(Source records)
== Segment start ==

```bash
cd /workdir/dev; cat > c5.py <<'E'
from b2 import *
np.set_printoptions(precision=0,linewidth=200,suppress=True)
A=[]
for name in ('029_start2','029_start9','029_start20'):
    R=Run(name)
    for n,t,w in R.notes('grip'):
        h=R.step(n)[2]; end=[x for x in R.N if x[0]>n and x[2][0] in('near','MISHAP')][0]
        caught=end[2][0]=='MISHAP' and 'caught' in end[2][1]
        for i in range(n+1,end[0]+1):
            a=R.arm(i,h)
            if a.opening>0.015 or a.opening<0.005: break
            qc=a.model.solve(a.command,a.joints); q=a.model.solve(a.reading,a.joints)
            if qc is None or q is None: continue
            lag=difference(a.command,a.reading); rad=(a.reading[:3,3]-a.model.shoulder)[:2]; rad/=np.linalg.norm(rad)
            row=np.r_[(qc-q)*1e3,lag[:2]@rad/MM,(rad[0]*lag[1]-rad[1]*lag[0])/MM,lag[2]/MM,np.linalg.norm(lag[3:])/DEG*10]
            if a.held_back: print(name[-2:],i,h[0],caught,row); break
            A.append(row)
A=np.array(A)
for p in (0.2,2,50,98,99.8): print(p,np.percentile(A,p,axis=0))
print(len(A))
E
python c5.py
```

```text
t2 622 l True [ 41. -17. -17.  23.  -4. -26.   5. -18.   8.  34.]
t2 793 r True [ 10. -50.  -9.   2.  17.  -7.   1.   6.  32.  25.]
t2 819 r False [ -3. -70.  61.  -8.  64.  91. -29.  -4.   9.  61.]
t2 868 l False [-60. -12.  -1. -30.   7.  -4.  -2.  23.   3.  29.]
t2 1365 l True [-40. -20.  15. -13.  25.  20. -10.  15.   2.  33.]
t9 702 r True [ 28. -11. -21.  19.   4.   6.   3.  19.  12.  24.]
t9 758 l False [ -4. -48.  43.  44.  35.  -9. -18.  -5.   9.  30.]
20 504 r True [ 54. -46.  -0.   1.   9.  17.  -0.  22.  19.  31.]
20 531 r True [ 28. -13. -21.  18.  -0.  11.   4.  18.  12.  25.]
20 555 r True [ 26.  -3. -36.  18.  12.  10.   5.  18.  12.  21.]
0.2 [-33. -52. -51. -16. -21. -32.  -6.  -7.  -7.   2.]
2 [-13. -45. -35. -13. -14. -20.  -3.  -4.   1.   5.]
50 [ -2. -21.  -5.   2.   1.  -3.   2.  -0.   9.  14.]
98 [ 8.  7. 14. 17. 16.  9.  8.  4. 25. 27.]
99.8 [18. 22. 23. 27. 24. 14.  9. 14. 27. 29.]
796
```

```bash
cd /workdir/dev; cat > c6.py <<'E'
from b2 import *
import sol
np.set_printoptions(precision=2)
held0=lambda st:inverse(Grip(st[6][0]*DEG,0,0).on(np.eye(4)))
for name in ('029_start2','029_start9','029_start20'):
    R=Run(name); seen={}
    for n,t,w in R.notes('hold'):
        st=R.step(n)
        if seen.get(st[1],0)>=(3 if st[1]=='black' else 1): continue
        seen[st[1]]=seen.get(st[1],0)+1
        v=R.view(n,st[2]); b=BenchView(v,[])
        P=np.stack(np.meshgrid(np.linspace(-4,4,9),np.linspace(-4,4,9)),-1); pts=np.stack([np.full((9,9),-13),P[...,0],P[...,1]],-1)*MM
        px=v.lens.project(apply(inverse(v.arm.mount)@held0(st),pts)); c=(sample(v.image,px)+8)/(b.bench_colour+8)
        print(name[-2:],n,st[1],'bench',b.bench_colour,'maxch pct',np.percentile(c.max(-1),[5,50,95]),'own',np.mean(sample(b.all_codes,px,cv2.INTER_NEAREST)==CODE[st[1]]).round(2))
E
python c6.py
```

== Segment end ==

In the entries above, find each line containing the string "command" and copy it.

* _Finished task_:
            qc=a.model.solve(a.command,a.joints); q=a.model.solve(a.reading,a.joints)
            lag=difference(a.command,a.reading); rad=(a.reading[:3,3]-a.model.shoulder)[:2]; rad/=np.linalg.norm(rad)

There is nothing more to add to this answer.